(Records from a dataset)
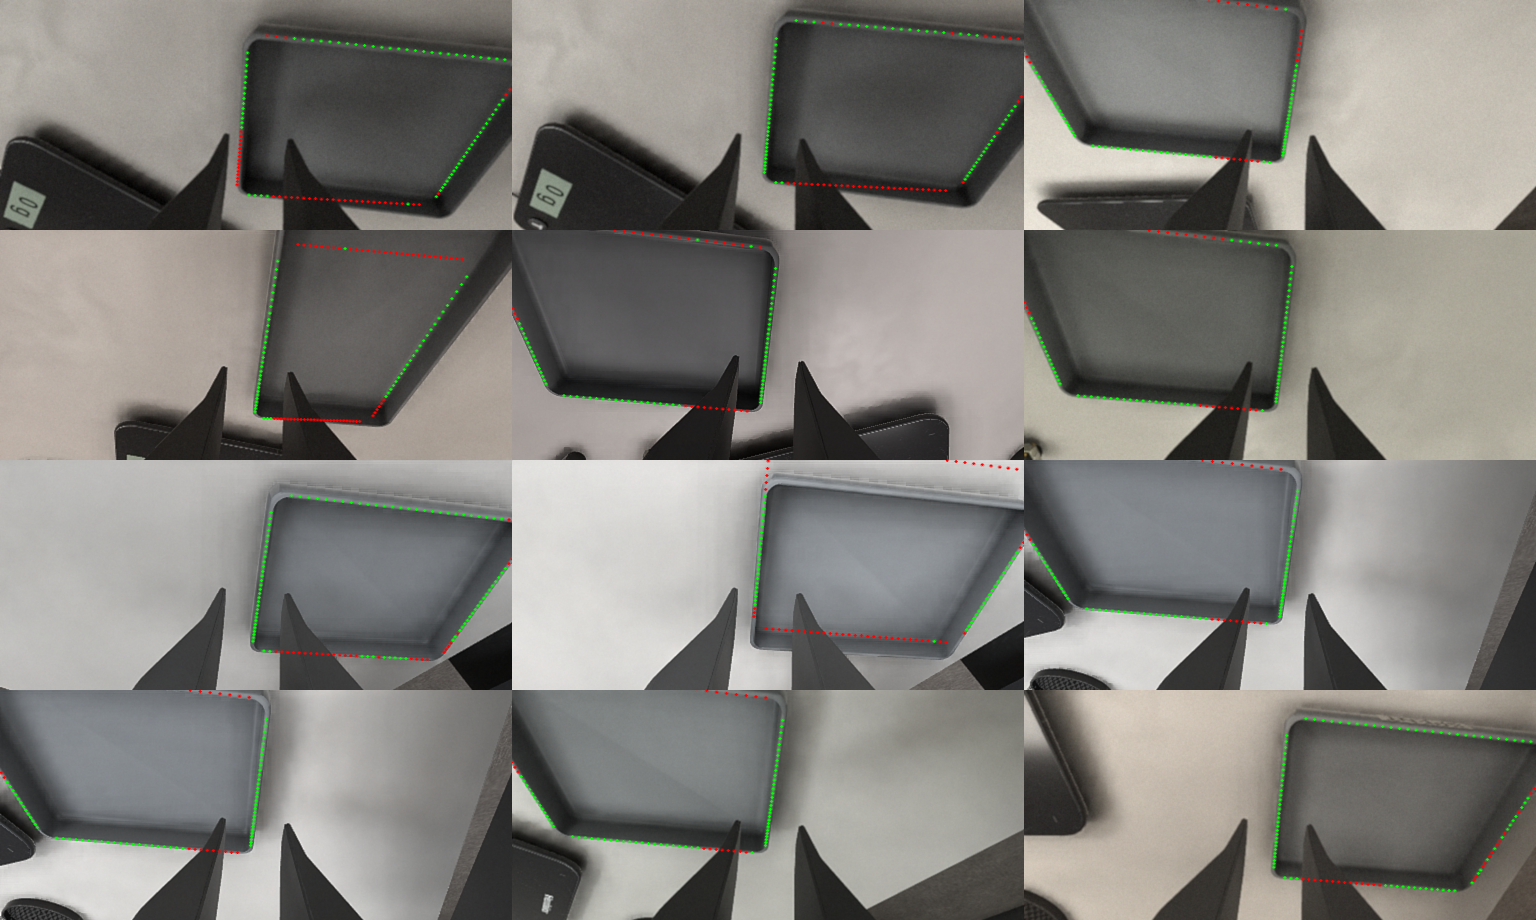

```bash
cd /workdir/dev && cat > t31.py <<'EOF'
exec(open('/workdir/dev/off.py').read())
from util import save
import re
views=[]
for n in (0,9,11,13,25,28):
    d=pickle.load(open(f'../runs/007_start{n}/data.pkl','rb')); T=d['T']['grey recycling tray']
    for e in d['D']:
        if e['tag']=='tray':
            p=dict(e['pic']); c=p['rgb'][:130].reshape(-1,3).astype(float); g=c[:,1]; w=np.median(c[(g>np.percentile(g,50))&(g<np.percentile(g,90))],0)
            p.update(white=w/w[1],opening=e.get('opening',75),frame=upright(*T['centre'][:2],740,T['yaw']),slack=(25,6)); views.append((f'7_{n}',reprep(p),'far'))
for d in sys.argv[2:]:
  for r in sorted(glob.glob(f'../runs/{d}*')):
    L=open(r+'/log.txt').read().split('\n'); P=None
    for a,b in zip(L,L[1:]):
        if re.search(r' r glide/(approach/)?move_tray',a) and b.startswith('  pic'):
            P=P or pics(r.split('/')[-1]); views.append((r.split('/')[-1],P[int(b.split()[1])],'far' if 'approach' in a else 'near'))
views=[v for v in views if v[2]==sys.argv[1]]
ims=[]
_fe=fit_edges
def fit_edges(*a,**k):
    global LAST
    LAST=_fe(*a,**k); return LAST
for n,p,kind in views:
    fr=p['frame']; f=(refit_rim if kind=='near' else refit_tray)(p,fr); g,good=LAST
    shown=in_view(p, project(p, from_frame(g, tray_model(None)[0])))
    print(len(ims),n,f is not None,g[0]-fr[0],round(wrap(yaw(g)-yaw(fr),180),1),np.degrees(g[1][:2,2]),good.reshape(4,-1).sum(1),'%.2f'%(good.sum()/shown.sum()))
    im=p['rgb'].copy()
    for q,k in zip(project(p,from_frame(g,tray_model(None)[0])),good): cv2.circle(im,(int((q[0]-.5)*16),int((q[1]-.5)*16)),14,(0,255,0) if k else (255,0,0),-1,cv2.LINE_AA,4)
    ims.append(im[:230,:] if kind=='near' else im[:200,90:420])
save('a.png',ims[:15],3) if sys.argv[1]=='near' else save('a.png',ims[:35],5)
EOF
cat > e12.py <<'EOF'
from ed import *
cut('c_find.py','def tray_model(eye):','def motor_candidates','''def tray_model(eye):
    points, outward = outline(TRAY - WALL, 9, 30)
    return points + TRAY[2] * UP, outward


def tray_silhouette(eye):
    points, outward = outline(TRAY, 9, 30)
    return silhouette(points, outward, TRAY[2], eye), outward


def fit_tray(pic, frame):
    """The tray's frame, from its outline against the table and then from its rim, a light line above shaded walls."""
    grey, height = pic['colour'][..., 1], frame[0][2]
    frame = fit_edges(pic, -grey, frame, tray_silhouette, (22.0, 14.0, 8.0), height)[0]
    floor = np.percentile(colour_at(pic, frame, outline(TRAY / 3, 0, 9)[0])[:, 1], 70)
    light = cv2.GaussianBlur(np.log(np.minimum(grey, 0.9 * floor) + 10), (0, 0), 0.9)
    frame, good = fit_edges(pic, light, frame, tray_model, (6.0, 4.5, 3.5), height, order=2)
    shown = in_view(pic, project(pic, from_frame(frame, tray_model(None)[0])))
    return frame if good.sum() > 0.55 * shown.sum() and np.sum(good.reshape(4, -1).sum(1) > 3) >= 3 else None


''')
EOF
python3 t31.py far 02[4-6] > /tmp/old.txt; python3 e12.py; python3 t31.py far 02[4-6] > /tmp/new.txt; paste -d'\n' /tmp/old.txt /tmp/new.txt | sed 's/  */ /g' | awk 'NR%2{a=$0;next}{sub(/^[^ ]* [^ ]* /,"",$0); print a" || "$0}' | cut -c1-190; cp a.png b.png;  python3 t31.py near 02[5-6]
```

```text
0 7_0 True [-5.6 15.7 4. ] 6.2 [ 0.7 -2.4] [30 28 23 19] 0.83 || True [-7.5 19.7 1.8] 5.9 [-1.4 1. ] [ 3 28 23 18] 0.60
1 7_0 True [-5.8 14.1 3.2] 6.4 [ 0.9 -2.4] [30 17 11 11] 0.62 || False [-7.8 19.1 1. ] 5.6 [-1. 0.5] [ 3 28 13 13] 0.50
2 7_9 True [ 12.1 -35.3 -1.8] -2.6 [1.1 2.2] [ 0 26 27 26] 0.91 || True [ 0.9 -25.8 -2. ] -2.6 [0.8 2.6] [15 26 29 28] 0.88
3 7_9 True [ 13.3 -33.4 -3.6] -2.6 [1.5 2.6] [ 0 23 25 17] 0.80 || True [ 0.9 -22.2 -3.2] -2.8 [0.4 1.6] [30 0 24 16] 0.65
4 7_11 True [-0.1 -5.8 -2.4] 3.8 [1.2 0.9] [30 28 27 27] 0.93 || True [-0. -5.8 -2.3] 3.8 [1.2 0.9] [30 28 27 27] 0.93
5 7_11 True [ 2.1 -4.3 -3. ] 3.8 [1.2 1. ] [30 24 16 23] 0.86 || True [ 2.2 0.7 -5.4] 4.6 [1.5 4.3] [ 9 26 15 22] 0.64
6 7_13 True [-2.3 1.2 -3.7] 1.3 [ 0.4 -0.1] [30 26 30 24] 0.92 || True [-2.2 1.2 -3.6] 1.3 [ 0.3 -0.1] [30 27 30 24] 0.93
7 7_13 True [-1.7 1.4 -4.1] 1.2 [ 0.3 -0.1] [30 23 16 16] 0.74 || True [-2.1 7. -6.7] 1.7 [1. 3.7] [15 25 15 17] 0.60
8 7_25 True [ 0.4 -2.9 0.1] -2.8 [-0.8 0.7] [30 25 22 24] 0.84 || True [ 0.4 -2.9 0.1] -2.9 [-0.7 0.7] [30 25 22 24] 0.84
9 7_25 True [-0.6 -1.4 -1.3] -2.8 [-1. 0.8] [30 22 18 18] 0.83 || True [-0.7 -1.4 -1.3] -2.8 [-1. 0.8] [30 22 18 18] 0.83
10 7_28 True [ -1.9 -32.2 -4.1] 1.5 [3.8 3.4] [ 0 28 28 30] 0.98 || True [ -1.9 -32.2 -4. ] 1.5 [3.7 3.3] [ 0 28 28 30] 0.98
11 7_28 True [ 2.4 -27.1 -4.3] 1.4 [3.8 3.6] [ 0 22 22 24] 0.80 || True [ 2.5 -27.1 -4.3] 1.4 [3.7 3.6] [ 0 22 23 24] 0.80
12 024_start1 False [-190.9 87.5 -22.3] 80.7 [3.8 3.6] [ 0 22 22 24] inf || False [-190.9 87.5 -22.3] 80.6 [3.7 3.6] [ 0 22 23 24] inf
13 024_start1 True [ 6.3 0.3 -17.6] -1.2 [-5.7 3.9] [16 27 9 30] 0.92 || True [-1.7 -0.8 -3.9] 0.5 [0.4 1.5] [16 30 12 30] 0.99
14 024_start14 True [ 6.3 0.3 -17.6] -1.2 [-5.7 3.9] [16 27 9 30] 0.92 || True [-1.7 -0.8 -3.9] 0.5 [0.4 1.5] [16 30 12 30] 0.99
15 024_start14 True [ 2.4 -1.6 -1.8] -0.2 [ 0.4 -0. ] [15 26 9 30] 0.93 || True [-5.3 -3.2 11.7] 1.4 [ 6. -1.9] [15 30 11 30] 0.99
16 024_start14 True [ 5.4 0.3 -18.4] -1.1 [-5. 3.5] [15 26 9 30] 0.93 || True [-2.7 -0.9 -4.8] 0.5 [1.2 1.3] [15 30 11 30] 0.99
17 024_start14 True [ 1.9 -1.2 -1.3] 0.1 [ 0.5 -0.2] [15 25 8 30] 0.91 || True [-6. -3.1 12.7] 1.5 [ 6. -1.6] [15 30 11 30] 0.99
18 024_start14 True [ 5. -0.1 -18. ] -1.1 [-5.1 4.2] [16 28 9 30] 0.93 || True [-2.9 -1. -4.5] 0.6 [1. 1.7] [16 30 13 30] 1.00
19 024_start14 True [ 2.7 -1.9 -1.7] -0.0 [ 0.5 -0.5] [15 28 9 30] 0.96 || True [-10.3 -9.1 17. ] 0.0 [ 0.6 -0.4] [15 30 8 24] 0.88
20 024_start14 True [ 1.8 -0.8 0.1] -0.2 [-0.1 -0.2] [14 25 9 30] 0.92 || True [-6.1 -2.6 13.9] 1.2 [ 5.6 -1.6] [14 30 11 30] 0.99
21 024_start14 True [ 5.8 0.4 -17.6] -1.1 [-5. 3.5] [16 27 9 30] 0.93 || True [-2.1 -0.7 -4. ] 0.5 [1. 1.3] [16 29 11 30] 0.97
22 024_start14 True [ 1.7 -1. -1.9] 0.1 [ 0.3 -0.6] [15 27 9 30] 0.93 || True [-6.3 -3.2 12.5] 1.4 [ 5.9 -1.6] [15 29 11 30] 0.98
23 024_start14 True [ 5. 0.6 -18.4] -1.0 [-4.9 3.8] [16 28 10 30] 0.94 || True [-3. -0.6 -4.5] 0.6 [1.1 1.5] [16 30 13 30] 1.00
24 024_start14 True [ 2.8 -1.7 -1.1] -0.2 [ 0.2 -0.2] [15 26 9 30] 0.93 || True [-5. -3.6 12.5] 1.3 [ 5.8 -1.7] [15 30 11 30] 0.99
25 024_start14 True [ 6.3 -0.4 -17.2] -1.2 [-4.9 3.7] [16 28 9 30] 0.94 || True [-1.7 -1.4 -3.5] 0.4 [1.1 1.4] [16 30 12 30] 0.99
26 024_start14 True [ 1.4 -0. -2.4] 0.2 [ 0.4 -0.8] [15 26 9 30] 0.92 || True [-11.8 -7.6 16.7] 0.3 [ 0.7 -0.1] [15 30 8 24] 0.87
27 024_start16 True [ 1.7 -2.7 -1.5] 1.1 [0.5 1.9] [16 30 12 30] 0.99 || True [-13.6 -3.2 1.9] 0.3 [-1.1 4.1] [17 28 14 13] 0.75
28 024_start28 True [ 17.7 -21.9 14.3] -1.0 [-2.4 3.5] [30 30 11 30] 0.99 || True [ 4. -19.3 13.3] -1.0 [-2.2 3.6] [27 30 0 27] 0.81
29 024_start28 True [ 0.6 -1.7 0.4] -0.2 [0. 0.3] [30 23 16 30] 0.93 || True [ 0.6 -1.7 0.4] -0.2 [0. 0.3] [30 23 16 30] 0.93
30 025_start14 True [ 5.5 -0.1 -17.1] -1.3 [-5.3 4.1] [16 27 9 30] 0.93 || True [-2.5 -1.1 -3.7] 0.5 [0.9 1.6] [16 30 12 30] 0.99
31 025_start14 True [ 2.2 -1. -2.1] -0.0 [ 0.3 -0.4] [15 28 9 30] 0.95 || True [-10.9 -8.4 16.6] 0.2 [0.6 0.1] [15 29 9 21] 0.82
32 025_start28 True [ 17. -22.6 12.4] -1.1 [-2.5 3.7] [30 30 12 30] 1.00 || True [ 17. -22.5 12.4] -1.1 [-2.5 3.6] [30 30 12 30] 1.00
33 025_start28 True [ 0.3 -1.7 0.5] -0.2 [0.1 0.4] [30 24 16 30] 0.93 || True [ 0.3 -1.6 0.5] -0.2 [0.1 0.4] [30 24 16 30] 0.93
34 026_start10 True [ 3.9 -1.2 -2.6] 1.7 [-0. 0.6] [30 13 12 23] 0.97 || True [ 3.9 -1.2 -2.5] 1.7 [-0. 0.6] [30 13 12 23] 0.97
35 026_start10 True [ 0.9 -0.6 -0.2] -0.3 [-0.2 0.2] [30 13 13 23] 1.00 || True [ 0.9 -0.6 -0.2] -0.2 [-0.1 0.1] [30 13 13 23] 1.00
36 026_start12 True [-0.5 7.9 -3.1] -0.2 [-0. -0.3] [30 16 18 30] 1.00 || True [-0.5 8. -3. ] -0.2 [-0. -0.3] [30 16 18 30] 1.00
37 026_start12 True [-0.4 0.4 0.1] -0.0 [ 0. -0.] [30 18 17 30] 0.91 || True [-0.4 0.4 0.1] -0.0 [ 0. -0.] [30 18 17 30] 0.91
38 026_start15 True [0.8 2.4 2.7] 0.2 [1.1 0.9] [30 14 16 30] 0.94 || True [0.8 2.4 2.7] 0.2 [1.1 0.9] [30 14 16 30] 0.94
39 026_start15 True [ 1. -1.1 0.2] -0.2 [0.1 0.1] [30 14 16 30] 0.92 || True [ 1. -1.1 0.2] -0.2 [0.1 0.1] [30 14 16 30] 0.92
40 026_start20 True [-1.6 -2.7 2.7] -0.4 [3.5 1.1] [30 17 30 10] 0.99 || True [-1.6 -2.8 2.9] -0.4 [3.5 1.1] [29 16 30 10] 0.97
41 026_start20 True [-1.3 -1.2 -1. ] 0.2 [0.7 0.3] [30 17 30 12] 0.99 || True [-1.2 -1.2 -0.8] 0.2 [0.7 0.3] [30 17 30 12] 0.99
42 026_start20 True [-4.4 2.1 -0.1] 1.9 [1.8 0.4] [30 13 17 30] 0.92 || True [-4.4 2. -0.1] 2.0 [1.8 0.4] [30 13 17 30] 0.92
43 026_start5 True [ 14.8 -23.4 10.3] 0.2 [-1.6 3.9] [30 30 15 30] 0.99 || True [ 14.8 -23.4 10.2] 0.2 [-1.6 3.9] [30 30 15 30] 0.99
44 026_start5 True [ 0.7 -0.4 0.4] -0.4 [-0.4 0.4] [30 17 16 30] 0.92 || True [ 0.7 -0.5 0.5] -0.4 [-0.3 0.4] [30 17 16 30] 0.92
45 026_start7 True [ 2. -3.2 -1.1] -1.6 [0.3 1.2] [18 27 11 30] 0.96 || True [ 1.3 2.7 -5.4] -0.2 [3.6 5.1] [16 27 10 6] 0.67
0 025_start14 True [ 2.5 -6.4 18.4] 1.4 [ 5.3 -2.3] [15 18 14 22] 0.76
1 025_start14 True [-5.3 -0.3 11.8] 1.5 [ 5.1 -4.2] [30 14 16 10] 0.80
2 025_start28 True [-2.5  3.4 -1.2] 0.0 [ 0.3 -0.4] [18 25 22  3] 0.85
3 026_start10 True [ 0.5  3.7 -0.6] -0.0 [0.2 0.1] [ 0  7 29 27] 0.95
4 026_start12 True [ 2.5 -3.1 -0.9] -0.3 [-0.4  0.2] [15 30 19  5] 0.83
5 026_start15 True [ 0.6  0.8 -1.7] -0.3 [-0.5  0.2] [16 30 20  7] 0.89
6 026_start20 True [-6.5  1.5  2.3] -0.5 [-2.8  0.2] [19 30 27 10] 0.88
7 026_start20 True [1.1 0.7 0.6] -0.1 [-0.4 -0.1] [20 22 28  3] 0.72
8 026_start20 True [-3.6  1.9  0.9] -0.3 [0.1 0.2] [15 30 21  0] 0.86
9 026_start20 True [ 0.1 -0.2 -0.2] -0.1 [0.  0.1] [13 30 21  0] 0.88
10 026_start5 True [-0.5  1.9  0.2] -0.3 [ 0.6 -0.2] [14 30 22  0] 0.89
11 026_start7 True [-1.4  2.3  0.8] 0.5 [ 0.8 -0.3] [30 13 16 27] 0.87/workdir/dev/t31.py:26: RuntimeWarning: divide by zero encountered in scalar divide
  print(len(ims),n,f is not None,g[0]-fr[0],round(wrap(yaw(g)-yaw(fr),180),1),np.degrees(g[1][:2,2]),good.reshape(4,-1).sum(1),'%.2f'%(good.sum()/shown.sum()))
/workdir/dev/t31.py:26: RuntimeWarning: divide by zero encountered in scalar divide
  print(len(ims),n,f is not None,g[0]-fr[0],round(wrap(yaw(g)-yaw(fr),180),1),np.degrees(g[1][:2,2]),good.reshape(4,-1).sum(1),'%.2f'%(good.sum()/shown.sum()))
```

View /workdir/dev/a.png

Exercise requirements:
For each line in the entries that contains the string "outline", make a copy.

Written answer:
    points, outward = outline(TRAY - WALL, 9, 30)
    points, outward = outline(TRAY, 9, 30)
    """The tray's frame, from its outline against the table and then from its rim, a light line above shaded walls."""
    floor = np.percentile(colour_at(pic, frame, outline(TRAY / 3, 0, 9)[0])[:, 1], 70)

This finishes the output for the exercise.